On the same day that retired Philippine National Police comptroller Eliseo de la Paz came home to the Philippines from Russia in a swirl of controversy, a lowly policeman in Cebu by the name of Joseph Clint Cañete was gunned down by assassins on the Mandaue-Mactan Bridge.
Cañete had just attended a court hearing involving a drug case in Lapulapu City and was returning to Cebu City to meet his wife at a local bank to cash a check, proceeds from a P10,000 loan he had taken, when ambushed by two men on a motorcycle.
Robbery was not the motive of the killing. Except for his life, nothing else of value was taken from the victim. The case is still being investigated as of this writing, but a track record of arrests involving drug suspects tend to suggest this was a drug-related murder.
Cañete had already been previously wounded in the line of duty, also in the course of arresting drug suspects who decided to fight it out. For his injuries and his dedication, Cañete was awarded a medal equivalent to a Purple Heart in the military.
I do not know if his dedication to his job earned Cañete much financial rewards, but my guess is he didn’t. He probably remained poor. Otherwise, a P10,000 loan would not be something the wife would meet you out for. To them the money was big deal.
And that is how it is in the Philippines. The honest and the dedicated live largely poor lives. Maybe not in misery, but decidedly underprivileged. Policemen like Cañete are few in the Philippines.
In the Philippines, there is a saying in Cebuano that goes “hayahay pa sa pulis,” meaning a life that is even better than that of a policeman. This is a dig at the lifestyles of many policemen, which can be described, at the very least, as comfortable.
To describe how “hayahay” the lives of many policemen are in another way, in the down-to-earth humor of the Visayan people, and without meaning to slur the Chinese — “Kung birthday sa pulis, Insik gasto; kung birthday sa Insik, pulis kaon.”
Translated loosely into English, the saying goes: “If a policeman has a birthday, it is the Chinese who get to spend for the party; if it is the Chinese who celebrate a birthday, it is the policemen who come to eat.”
Unfair or not, the saying is there. And where there is a saying, there has to be a germ of truth from where it sprung. But why bring this up here? Because if it has not dawned on you yet, not all policemen live similar lives.

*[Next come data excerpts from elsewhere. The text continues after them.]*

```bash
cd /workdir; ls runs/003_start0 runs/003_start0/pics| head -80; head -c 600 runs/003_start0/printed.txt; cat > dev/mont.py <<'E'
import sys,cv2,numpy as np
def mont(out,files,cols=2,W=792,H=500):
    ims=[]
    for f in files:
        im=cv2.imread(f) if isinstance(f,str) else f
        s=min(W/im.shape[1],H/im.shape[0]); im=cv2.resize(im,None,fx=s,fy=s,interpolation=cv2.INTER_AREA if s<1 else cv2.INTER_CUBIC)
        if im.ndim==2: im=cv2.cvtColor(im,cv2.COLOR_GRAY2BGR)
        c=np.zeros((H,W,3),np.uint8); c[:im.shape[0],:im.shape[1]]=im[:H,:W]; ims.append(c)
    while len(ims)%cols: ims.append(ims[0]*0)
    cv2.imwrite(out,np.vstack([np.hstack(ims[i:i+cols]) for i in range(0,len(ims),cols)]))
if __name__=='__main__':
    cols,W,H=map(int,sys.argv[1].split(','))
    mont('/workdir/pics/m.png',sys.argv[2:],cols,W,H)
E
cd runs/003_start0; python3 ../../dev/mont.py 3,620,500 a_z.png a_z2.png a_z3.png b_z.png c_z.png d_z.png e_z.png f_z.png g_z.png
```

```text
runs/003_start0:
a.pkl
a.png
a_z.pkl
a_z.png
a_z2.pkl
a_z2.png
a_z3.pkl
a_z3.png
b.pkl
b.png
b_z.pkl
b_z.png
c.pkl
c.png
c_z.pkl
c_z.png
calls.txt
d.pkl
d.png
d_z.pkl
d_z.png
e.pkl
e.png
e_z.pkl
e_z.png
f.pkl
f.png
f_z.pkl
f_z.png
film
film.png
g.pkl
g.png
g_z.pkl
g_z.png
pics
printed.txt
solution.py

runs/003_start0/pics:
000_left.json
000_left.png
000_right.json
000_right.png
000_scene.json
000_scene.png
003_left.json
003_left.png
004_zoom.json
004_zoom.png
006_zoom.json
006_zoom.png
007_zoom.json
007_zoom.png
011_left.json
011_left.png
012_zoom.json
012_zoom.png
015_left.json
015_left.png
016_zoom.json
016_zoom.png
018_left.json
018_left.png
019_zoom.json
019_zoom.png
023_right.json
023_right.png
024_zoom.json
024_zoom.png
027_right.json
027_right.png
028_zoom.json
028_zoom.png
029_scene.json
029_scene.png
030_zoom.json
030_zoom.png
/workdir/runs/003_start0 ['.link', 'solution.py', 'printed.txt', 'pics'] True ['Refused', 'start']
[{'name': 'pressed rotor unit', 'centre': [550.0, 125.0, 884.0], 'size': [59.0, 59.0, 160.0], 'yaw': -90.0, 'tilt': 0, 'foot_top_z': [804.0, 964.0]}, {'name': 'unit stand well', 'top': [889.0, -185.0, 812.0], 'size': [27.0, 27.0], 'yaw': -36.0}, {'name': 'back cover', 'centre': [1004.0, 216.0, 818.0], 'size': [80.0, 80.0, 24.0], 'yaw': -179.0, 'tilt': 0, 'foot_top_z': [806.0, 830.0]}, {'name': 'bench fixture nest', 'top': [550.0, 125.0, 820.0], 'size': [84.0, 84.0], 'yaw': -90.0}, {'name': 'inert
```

We led off at the beginning of this article with a passing mention of former PNP comptroller Eliseo de la Paz, who made the headlines when he was detained by Russian authorities for carrying an illegal amount of money in a foreign country.
When he was accosted, de la Paz had on him 105,000 Euros, or the equivalent of P6.9 million. De la Paz was with a group of Philippine police officers and their wives on an official trip to Moscow and the money was their “baon.”
The amount raised a lot of eyebrows, since it clearly exceeded official limitations. The official line that it was a “contingency fund” for emergency expenses only served to make things more ridiculous. Not only was the “baon” too big, you just don’t lug money that big around.
Whatever the purpose of the trip, and whatever the money was for, it is very clear that these were policemen who fit the description “hayahay pa sa pulis.” Imagine traipsing about in Russia on money that poor Juan de la Cruz broke his back for.
When de la Paz finally came home after Russian authorities let him go, the first thing he did was to apologize. For what I do not know, since he is just part of a system that allowed such a fiasco, the same system that made honest cops like Cañete lose their lives needlessly.